Because the transaction took place just before Obasanjo’s second term ended, it was easily derailed after his exit as Bluestar was yet to take control of the refineries. NNPC’s management worked with the Labour unions to pressurize President Umaru Musa Yar’adua’s new administration to scuttle the deal. Bluestar got its money back. And the then NNPC boss, Abubakar Lawal Yar’adua (no relation of the president), promised that he could fix the refineries with about $100 million. He got $80 million to perform the magic. But he had no trick to pull. And the refineries have not stopped declining since then.
The government never learns any lesson from so many disastrous investments in huge projects that it cannot manage. Otherwise, it would not be making yet another attempt to do the impossible and needlessly wasting more scarce public funds. So long as the government is fronting the revival of Ajaokuta, it’s doomed to fail. What it should do is look for serious and reputable global steel conglomerates to take over the plant at very generous financial terms. That would encourage them to make the needed investments to complete the plant and get it running.

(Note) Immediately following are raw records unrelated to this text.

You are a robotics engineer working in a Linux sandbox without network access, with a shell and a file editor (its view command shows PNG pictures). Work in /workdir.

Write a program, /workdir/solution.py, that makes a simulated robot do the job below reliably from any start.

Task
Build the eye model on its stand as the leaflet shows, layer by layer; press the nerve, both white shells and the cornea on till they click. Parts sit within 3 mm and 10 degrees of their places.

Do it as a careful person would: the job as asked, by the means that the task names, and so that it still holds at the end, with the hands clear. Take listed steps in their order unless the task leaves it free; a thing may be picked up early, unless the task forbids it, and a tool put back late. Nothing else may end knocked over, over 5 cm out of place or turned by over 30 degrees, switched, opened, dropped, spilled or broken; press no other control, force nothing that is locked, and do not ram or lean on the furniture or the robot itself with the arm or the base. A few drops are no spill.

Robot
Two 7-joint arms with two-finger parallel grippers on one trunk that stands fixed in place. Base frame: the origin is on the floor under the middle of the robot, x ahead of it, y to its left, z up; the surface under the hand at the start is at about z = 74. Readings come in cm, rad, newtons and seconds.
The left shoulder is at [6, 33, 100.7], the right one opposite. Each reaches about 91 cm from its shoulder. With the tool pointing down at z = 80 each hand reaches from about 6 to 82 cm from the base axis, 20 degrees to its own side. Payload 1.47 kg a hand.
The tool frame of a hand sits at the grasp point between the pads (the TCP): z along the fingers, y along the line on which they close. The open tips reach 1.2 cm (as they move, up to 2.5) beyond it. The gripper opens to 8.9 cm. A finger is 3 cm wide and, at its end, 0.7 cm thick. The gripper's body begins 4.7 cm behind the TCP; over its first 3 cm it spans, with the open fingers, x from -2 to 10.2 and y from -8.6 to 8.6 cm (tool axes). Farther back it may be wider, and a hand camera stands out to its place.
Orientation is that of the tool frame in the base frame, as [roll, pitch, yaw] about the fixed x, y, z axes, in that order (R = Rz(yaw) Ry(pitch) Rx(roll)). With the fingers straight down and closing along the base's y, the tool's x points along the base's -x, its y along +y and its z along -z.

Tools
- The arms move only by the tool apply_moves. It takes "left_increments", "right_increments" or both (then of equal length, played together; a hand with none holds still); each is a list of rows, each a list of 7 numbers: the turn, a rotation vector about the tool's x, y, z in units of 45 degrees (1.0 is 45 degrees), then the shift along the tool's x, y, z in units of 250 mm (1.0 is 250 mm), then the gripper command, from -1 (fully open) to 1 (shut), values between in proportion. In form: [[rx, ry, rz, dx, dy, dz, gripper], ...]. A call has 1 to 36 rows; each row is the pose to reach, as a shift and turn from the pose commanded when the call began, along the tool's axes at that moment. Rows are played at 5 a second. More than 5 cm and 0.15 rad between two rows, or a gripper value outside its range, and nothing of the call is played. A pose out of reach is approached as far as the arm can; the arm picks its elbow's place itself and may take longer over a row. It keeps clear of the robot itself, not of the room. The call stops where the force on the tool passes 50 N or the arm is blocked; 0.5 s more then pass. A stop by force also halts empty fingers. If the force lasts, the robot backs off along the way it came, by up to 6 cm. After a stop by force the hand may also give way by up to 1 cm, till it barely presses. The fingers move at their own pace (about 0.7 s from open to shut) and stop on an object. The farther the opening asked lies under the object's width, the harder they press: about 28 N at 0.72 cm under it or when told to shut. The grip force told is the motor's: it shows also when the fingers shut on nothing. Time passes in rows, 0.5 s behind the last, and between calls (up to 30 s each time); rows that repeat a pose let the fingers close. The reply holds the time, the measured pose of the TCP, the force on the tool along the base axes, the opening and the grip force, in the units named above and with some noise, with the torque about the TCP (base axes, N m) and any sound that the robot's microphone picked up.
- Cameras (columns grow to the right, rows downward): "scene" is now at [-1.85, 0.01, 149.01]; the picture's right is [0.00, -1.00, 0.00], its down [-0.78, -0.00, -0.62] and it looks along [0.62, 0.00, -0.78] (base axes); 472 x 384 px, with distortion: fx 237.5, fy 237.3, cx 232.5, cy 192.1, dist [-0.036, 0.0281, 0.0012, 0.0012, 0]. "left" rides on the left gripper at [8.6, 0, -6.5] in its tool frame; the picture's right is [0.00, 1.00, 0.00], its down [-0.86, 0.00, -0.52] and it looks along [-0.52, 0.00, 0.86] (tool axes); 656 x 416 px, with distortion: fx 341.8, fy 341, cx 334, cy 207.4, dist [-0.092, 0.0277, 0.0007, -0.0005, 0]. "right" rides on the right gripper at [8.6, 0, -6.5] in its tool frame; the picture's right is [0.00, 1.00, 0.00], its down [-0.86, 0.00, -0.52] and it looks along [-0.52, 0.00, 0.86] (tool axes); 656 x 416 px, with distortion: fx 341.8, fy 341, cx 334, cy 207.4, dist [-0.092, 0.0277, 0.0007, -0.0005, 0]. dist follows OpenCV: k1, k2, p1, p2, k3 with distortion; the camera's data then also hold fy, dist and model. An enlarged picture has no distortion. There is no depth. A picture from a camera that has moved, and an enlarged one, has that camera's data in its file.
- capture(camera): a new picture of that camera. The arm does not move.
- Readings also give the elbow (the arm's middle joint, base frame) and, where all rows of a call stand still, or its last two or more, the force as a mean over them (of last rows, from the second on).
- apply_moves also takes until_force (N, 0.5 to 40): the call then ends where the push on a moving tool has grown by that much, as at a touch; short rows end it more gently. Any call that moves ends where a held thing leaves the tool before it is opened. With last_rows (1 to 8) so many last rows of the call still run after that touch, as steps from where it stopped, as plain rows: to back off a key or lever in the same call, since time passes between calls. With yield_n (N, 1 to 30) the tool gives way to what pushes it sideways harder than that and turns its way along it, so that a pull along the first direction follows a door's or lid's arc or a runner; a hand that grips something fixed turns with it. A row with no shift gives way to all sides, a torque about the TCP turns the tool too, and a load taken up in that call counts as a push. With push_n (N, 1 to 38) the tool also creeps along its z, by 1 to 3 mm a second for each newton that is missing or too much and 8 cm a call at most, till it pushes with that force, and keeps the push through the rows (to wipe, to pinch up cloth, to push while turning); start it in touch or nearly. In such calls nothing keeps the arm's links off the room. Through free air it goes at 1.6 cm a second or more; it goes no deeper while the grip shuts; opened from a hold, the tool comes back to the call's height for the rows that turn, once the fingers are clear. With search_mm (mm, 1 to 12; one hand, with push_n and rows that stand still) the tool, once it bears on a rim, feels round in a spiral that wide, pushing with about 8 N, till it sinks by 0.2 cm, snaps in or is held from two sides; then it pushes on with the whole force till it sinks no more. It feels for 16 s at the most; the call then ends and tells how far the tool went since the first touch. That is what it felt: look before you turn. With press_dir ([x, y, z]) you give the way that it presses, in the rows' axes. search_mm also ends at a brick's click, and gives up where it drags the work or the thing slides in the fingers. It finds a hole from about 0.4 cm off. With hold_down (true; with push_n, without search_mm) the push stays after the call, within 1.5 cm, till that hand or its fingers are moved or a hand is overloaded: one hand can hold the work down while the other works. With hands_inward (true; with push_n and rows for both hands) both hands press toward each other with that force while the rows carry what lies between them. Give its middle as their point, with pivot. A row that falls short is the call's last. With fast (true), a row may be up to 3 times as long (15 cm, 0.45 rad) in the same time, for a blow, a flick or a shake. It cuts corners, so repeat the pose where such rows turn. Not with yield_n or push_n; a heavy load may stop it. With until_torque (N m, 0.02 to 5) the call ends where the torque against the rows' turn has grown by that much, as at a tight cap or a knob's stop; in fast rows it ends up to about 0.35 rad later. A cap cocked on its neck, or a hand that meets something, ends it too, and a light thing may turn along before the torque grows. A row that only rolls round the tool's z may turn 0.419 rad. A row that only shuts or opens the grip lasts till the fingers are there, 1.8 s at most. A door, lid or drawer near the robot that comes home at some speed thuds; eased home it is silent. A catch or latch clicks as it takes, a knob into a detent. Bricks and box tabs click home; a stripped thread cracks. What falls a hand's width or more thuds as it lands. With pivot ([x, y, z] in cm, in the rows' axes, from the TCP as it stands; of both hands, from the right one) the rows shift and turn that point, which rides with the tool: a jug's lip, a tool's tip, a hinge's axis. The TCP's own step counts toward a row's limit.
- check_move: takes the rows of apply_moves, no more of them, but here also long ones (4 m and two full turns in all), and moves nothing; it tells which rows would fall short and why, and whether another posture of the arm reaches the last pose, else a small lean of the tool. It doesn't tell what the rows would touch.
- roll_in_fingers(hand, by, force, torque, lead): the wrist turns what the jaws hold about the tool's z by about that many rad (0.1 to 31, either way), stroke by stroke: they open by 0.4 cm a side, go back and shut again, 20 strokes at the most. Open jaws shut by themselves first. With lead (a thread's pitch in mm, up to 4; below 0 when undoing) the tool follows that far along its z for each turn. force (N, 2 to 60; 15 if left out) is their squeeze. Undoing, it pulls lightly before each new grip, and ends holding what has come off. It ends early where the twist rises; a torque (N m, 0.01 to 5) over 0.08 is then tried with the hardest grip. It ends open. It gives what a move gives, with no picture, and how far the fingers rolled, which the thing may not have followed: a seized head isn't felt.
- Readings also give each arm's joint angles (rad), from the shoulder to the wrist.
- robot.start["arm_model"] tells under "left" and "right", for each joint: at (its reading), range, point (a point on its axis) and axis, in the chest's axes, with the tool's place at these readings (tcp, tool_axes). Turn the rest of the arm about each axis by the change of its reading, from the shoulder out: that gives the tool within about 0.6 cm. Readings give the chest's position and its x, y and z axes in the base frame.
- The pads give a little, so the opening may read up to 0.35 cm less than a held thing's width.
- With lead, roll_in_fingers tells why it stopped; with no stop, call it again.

But still fixated on public ownership of such key industries and lacking the political will to pivot to a new paradigm of private sector-led industrialization process, the government remains deluded that it can fix Ajaokuta. The result would be an addition of another $1.5 billion dollars to the already humongous national debt. And Ajaokuta will never produce any steel.
It’s time the country cuts its truly horrendous losses in grandiose white elephant projects that it can’t sustain long term. Admitting failure is best for it and the country. It would save us tons of money that could be invested in upgrading the university teaching hospitals and reducing the costly medical tourism by the president, his family, top government officials and wealthy Nigerians.